2K restoration from the original film negative
High Definition Blu-ray (1080p) and Standard Definition DVD presentations
New subtitle translation
New 2K restorations from the original negatives of Borowczyk’s ground-breaking Polish shorts: Once Upon a Time (co-directed by Jan Lenica), Dom (co-directed by Lenica) and The School
New introduction by poster designer Andrzej Klimowski
New interview with Story of Sin lead actor Grazyna Dlugolecka
New interview featurette on Borowczyk’s career in Poland by Daniel Bird (co-founder Friends of Walerian Borowczyk)
New interview featurette on Borowczyk’s innovate use of classical music in his films by writer and filmmaker David Thompson
Reversible sleeve featuring original and newly commissioned artwork by Andrzej Klimowski

First pressing only: Fully illustrated collector’s booklet featuring new and archival writing, including an exclusive interview with the producer of Story of Sin, director Stanislaw Rozewicz; a text by art historian and one-time Borowczyk collaborator, Szymon Bojko; and excerpts from Borowczyk’s memoirs presented in English for the first time.


September

On Blu-ray on 20 March 2017

Inspired by the great chamber-plays of Anton Chekhov, Woody Allen’s sixteenth film returns to the territory of Interiors and Hannah and her Sisters in its focus on the lives and loves of a small group of characters.

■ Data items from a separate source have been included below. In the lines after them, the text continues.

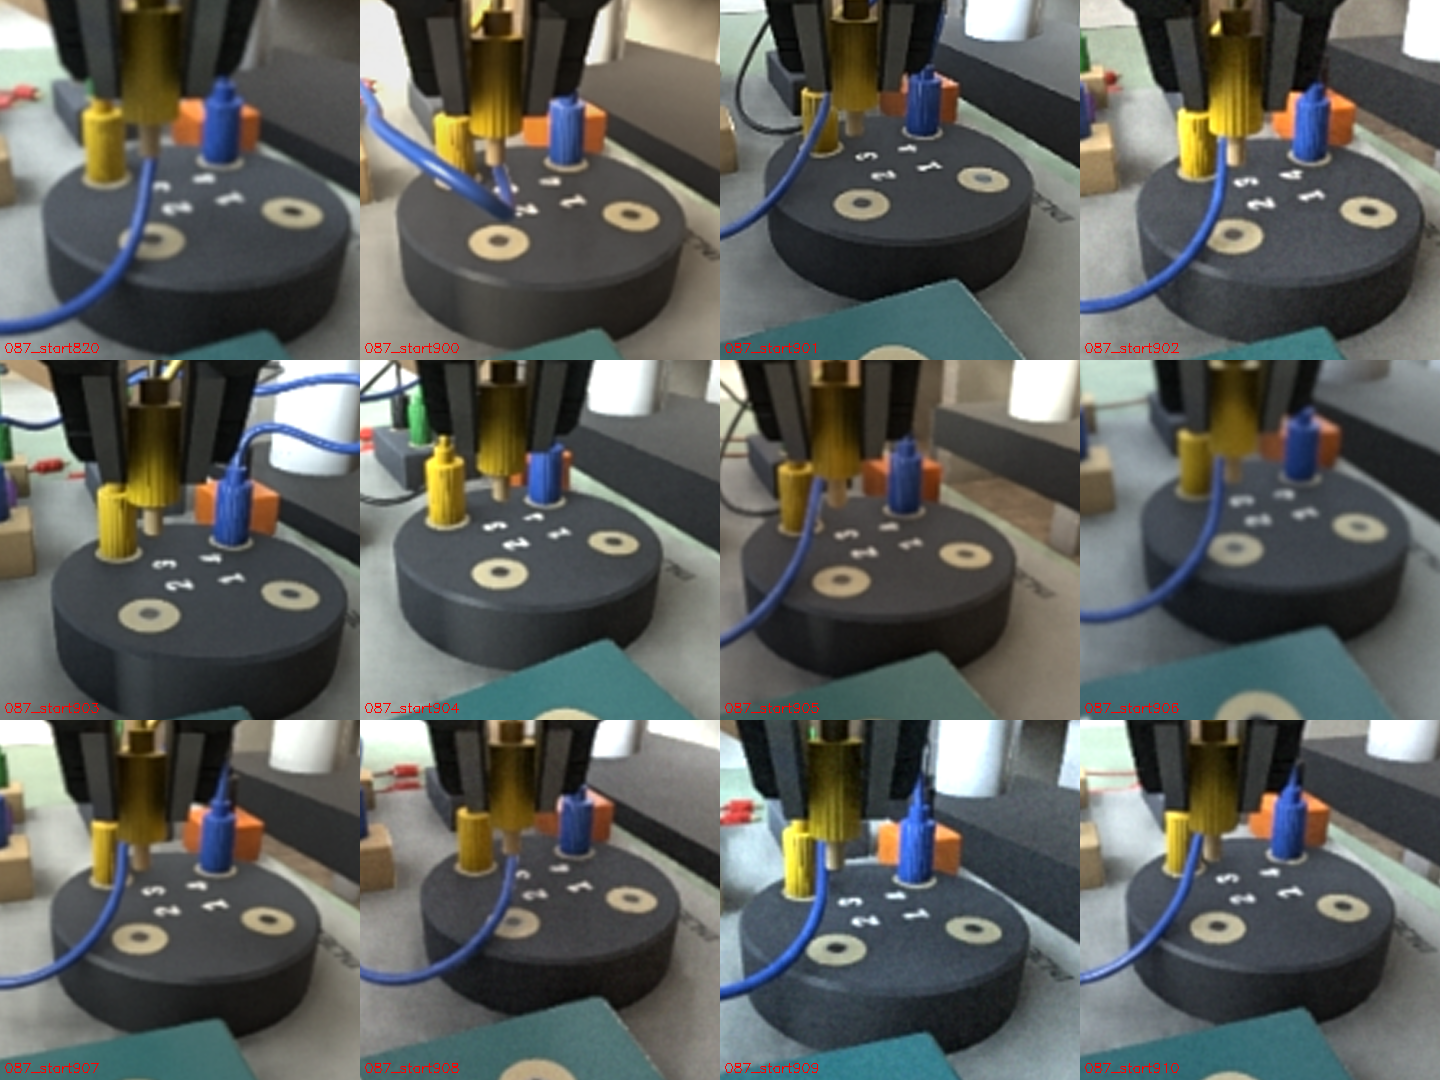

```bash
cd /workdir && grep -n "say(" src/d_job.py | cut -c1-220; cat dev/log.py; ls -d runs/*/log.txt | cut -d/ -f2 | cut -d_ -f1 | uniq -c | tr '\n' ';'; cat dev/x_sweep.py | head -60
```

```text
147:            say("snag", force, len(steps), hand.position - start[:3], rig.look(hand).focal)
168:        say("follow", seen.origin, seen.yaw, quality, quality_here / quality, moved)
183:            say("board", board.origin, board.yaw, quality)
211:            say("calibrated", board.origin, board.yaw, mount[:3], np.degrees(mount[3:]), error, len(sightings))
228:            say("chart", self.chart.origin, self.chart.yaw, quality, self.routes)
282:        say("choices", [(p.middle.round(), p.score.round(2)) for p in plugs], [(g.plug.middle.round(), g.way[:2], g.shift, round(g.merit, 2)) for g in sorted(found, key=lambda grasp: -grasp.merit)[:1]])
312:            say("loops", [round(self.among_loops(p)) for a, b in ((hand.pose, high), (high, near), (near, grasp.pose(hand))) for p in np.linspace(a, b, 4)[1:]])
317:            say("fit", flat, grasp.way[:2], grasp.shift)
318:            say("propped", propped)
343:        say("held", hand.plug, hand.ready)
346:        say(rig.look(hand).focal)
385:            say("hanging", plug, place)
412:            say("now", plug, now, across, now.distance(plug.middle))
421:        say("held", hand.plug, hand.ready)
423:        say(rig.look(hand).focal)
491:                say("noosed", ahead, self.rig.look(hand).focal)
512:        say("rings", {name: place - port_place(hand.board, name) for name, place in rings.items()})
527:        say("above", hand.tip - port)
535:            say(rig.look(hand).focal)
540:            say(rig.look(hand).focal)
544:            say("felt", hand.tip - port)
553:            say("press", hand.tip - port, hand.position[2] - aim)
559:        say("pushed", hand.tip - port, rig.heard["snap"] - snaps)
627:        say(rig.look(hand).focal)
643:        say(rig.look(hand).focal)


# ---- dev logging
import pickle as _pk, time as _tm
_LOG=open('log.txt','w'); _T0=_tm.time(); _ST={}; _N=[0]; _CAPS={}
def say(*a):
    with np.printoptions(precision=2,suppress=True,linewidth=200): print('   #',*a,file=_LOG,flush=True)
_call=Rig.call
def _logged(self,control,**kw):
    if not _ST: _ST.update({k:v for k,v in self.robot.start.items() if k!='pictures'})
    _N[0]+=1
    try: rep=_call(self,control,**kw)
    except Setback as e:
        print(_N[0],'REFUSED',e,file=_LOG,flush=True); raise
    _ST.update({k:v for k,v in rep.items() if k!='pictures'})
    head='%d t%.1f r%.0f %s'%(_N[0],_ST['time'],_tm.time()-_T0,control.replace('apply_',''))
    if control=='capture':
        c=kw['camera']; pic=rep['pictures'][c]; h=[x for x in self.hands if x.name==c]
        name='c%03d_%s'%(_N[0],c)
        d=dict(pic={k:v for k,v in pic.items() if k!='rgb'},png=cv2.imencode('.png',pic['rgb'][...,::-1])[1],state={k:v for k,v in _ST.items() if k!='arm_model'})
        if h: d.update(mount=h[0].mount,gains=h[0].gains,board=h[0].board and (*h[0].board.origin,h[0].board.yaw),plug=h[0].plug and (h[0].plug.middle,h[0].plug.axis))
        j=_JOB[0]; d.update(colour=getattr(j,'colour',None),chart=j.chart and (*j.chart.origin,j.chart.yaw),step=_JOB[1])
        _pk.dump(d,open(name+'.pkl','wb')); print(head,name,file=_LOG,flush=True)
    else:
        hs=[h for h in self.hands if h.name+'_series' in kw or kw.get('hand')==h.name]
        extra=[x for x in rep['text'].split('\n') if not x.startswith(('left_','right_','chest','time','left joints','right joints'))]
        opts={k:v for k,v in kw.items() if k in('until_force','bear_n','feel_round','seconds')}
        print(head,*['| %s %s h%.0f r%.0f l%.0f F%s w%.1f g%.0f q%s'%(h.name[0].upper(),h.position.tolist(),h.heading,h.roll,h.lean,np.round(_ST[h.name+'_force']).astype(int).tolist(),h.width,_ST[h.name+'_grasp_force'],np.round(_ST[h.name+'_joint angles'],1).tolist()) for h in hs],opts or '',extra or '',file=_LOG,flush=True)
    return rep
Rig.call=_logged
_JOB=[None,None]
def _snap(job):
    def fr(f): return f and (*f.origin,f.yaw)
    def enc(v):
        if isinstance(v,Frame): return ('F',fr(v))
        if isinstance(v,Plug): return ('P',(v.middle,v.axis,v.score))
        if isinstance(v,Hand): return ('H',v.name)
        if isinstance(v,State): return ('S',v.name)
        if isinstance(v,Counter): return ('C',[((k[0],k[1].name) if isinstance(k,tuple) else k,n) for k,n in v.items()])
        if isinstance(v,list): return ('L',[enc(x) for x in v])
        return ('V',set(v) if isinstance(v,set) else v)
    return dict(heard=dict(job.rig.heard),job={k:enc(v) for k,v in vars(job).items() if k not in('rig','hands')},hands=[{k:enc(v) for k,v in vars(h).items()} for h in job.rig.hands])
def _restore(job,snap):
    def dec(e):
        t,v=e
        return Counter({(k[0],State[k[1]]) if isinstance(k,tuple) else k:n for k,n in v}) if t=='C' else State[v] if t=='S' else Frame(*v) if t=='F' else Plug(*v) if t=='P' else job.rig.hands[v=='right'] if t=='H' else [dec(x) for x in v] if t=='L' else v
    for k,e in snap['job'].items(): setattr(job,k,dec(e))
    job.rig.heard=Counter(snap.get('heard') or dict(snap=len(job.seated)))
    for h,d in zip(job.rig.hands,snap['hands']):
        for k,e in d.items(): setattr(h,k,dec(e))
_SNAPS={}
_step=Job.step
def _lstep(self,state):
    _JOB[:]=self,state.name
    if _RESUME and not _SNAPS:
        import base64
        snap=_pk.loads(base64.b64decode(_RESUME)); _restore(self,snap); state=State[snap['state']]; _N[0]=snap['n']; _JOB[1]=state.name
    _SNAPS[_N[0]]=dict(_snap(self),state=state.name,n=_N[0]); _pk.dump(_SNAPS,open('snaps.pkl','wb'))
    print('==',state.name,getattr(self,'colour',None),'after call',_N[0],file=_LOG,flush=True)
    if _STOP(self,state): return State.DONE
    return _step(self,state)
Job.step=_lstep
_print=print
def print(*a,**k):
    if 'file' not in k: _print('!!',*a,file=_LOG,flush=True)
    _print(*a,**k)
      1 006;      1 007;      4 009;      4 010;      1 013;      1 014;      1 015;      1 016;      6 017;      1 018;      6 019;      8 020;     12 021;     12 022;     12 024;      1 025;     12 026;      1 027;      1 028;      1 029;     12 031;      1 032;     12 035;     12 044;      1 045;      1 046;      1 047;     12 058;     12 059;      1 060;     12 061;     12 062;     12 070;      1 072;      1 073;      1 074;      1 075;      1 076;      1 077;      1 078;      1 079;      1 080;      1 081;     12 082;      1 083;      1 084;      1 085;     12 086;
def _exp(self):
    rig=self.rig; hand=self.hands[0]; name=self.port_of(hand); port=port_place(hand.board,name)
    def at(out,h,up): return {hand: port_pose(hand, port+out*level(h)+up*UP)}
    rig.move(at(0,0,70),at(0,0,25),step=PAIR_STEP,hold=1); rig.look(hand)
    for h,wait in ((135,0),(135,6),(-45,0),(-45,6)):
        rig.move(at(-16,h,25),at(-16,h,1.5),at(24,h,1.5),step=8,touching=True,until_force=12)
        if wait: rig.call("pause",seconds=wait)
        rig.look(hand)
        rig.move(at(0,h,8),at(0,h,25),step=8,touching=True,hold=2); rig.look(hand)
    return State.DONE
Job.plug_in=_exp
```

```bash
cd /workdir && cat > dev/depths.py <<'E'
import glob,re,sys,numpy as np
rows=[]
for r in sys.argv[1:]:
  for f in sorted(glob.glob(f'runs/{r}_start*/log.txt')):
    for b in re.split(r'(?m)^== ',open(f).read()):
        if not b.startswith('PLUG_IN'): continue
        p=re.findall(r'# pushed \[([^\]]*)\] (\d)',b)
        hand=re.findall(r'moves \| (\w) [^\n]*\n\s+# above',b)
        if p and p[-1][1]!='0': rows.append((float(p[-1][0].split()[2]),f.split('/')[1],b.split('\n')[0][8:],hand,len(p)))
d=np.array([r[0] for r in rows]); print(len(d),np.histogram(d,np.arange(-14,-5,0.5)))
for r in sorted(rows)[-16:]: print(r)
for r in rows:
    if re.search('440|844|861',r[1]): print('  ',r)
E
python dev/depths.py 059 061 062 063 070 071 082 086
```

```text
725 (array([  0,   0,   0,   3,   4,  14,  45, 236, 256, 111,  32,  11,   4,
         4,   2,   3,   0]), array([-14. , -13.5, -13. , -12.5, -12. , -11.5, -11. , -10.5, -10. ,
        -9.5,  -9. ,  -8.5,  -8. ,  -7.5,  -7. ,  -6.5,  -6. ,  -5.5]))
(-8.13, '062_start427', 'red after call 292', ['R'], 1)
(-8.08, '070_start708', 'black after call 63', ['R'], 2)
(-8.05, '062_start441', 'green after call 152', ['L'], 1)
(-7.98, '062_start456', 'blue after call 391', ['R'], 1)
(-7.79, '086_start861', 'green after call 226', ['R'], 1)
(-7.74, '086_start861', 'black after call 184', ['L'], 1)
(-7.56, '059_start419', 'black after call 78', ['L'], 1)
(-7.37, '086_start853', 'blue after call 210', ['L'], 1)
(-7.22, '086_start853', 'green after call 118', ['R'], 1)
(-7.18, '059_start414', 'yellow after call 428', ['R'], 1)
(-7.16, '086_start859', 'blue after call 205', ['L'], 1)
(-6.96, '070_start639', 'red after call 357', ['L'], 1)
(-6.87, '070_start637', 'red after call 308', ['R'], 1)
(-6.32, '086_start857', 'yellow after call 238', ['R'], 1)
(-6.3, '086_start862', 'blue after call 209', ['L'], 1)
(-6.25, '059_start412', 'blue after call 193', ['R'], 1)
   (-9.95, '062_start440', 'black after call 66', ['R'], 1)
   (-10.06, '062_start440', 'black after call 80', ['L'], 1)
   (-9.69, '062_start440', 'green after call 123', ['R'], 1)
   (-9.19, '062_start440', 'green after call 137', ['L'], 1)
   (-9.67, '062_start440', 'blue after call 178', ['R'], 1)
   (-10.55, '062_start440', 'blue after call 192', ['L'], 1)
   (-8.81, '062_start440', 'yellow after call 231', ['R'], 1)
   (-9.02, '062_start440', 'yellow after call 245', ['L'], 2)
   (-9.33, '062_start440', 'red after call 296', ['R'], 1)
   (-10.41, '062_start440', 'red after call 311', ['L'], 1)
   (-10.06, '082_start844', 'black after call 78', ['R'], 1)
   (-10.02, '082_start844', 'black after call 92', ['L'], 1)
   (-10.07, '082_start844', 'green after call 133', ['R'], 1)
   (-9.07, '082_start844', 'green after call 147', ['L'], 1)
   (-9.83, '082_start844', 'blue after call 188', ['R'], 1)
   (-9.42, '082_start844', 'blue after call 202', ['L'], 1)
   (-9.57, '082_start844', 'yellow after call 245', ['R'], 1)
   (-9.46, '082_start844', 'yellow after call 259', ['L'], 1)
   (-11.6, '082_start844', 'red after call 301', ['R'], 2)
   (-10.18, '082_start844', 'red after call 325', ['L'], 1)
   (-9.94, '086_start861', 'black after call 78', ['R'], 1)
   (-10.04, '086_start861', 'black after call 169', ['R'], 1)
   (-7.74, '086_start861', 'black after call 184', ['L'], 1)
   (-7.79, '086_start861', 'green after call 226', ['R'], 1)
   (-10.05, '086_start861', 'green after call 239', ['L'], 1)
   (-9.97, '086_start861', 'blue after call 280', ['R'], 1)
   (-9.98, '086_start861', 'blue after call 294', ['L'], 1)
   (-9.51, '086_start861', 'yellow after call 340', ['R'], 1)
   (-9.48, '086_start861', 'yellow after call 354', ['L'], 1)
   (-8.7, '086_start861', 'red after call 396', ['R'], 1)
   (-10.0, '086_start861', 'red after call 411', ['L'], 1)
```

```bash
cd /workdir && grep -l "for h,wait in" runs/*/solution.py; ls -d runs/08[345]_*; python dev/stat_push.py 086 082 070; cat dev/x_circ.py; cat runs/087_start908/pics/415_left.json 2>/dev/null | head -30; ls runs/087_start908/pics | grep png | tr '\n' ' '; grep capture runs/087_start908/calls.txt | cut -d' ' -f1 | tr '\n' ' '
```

There’s the emotionally fragile Lane (Mia Farrow), who’s returned to her childhood home in Vermont to recuperate, and have a summer romance with neighbouring writer Peter (Sam Waterston). But Peter seems more interested in her sister Stephanie (Dianne Wiest), while family friend Howard (Denholm Elliott) is nurturing an unrequited passion for Lane. Meanwhile, Lane and Stephanie’s overbearing mother (Elaine Stritch), currently on her third husband (Jack Warden) has an announcement to make that threatens to reveal a long-buried family secret…

A haunting, superbly constructed film which examines the intricate world of human emotions and the delicate threads that hold them together, September is beautifully acted by an all-star cast, with dialogue that rings painfully true in its understanding of the heart’s infinite mysteries, even if this isn’t necessarily recognised by those delivering it.


Another Woman

On Blu-ray on 20 March 2017

Middle-aged philosophy professor Marion Post (Gena Rowlands) would appear to have every advantage. After all, she has a rock-solid professional reputation, an equally secure marriage and enough spare cash to be able to rent a separate flat in which to write her latest book without interruption.

But she is interrupted, thanks to an accident of ventilation, by the therapy sessions going on in the psychiatrist’s office next door. Voyeuristically fascinated, Marion is particularly struck by the way that the unhappy experiences of his patient Hope (Mia Farrow) mirror her own, and realises that her life is nowhere near as materially and emotionally secure as she’s been pretending. And when she decides to rely less on her beloved logic and reason and open herself up to dreams, imagination and passion, the scene is set for a life-changing transformation.

Working for the first time with Ingmar Bergman’s great cinematographer Sven Nykvist, Woody Allen’s powerful and poignant film contains one of his most complex psychological portraits, fleshed out by a great American actress in what was sadly the only film they made together.